Можно было подумать, что фреска его услышала, а может быть, он просто рассчитал, когда это произнести – так или иначе, в ее центре вспыхнуло скопление звезд. Самой яркой из них была Слава Поэта, а возле этого адского голубого дублета виднелось пятнышко цвета охры, символизирующее планету Кваллар. Затем перспектива переместилась, и планета увеличилась до размера снежного яблока. Давуд с улыбкой посмотрел на меня и достал из складок плаща нож – обоюдоострый, блестящий и смертоносный.

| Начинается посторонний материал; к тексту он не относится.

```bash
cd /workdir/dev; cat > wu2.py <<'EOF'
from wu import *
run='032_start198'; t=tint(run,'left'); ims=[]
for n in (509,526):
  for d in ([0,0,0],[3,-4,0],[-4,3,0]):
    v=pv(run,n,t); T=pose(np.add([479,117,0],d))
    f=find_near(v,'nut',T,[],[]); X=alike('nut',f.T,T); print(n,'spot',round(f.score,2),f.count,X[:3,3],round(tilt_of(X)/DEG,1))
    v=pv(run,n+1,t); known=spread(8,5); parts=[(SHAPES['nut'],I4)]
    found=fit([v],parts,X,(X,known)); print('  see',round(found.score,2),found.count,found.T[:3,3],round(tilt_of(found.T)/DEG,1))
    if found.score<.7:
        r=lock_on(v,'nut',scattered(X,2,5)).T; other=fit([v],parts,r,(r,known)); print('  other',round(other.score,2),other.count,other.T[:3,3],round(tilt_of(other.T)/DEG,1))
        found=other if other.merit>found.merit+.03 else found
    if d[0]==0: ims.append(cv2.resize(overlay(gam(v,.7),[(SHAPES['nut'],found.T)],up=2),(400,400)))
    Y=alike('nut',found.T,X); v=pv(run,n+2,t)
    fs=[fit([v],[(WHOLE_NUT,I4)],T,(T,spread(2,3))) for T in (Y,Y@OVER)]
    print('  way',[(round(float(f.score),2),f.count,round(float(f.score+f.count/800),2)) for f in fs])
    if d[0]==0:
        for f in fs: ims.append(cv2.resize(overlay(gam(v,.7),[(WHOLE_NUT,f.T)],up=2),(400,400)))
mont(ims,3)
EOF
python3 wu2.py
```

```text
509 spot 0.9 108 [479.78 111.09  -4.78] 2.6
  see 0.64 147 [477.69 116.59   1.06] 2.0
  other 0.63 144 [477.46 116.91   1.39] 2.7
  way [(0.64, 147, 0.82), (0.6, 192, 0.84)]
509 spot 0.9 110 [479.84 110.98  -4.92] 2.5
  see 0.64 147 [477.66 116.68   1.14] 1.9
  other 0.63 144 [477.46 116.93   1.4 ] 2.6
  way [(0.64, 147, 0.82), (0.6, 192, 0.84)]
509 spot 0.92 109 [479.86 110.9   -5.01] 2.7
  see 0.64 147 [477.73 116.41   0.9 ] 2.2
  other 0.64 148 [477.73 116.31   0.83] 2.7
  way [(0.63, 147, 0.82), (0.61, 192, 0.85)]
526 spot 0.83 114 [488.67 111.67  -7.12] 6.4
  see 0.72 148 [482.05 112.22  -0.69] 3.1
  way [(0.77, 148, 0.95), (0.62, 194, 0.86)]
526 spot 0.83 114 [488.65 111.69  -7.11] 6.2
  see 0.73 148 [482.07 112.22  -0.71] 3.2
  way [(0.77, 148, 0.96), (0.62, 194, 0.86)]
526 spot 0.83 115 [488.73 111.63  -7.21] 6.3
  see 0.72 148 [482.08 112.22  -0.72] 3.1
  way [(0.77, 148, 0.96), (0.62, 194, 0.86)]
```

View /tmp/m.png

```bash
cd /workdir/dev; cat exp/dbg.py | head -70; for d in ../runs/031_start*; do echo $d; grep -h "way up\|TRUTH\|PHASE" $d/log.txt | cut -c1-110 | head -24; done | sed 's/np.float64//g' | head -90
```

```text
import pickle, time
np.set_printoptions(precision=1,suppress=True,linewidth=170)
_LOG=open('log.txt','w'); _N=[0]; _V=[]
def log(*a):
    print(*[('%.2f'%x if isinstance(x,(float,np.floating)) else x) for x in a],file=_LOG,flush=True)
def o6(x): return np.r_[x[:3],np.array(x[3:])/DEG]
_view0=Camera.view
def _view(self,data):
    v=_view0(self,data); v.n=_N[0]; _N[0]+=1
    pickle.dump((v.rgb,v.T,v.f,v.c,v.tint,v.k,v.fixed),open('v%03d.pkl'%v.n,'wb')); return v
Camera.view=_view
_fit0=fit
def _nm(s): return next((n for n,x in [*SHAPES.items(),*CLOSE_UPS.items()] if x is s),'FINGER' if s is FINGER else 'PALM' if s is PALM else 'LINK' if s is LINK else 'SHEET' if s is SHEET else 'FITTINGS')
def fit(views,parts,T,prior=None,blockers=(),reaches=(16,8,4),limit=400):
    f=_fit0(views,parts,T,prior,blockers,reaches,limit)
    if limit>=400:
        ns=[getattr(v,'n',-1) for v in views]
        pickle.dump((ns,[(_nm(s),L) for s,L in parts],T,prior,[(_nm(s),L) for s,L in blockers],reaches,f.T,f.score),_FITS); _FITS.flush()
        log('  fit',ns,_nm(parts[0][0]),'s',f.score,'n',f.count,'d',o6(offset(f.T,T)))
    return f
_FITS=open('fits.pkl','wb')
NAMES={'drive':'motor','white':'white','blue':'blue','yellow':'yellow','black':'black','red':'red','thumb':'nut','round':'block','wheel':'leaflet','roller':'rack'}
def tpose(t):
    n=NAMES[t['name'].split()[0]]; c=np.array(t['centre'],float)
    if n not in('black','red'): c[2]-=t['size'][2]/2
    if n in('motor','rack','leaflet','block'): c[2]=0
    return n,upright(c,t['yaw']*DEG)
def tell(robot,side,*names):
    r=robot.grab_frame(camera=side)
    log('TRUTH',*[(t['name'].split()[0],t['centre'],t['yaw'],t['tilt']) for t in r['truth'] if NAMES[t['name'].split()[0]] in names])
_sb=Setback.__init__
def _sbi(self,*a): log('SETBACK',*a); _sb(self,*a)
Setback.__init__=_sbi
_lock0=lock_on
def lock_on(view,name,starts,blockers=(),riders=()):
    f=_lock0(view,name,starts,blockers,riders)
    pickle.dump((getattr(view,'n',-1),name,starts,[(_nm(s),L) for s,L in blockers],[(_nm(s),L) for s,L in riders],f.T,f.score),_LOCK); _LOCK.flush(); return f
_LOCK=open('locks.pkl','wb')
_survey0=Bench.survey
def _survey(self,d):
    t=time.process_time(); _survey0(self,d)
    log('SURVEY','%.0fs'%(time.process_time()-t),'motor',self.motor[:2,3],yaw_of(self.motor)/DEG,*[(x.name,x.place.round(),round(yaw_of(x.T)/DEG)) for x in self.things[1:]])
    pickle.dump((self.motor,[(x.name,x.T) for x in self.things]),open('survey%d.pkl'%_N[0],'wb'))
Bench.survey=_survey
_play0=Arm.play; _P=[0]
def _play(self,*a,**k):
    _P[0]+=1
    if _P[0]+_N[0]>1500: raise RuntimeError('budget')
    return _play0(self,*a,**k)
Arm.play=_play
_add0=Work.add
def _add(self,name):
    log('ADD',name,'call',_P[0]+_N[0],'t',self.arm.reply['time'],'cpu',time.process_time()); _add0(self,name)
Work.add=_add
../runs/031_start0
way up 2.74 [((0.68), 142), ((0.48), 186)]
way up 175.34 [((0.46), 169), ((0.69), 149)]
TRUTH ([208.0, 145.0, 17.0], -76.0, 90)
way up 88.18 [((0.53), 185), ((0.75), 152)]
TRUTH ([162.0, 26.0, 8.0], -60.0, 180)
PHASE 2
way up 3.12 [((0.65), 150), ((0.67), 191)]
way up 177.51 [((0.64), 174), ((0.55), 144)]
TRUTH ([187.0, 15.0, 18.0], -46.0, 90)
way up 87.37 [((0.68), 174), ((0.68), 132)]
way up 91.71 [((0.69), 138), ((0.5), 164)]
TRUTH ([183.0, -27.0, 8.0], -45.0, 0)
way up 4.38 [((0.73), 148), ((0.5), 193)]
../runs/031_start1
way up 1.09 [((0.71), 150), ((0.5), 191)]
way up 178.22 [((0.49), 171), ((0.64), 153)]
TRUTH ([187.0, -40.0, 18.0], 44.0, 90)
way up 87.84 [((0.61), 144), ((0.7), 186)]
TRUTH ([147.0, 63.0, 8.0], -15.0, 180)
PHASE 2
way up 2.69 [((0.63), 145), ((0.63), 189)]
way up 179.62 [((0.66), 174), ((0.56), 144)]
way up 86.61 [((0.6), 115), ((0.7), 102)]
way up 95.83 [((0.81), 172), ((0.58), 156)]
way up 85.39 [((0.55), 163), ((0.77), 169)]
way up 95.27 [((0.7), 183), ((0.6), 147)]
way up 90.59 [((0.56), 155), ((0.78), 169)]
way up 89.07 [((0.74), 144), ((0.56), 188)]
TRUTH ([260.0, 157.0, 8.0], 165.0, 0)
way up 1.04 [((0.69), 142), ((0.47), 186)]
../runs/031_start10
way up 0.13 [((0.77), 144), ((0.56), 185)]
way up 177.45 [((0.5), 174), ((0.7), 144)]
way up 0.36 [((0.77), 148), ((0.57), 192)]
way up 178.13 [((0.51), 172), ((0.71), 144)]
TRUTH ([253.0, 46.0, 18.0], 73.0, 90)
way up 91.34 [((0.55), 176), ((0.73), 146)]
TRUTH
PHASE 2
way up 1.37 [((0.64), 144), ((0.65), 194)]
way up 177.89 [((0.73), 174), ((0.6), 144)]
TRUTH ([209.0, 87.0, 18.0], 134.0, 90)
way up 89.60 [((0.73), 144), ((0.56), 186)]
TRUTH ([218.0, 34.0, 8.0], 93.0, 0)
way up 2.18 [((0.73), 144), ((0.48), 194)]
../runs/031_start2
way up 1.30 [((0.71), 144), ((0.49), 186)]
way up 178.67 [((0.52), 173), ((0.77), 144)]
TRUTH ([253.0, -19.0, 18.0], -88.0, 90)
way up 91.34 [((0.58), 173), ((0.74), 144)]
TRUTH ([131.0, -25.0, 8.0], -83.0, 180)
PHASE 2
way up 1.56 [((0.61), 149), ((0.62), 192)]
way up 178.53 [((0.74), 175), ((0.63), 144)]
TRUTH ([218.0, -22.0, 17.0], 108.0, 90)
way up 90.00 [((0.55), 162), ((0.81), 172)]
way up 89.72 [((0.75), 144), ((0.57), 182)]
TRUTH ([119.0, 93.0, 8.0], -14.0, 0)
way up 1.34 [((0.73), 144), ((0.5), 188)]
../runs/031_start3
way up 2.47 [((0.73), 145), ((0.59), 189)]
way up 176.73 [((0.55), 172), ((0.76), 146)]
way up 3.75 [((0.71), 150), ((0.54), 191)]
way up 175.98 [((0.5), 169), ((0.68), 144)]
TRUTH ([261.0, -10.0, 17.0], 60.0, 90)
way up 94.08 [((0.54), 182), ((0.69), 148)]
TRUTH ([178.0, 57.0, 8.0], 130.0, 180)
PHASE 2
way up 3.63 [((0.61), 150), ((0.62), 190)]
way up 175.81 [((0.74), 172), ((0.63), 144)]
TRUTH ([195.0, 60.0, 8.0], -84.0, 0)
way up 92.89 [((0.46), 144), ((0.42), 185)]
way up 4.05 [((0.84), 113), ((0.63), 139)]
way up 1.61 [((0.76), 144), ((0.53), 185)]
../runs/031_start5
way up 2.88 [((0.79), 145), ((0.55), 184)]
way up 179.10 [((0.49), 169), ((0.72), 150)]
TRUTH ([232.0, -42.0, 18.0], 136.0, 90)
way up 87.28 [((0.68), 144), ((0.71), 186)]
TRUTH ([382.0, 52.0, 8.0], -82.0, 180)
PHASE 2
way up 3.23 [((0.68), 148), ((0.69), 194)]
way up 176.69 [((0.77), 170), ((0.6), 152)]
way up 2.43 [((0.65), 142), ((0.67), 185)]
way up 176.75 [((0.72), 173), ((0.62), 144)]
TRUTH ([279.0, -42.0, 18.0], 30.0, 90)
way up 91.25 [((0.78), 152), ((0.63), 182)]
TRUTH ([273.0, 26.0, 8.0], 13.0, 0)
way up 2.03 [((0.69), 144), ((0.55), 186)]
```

– Итак, у меня есть свобода выбора? И я могу бросить этот нож или не бросать – как захочу?
Я вдруг с особенной остротой ощутил перечный аромат масла каны, с невероятной медлительностью сочащийся в мои легкие. Давуд стремительно перешел в замедленное время воина-поэта, и для меня время тоже замедлило ход – иначе я нипочем не уследил бы за Давудом. Держа нож между большим и указательным пальцами, он выбросил руку вперед, и нож, пробив прозрачное покрытие картины, вошел прямо в центр красной сферы Кваллара. Из раны хлынула густая красно-оранжевая эмульсия, окрасив нож жидкой ржавчиной. Затем бурлящий поток стал пульсировать медленнее и остановился совсем. Стынущая лава краски затянула нож вместе с рукоятью – на картине как будто вырос вулканический кратер.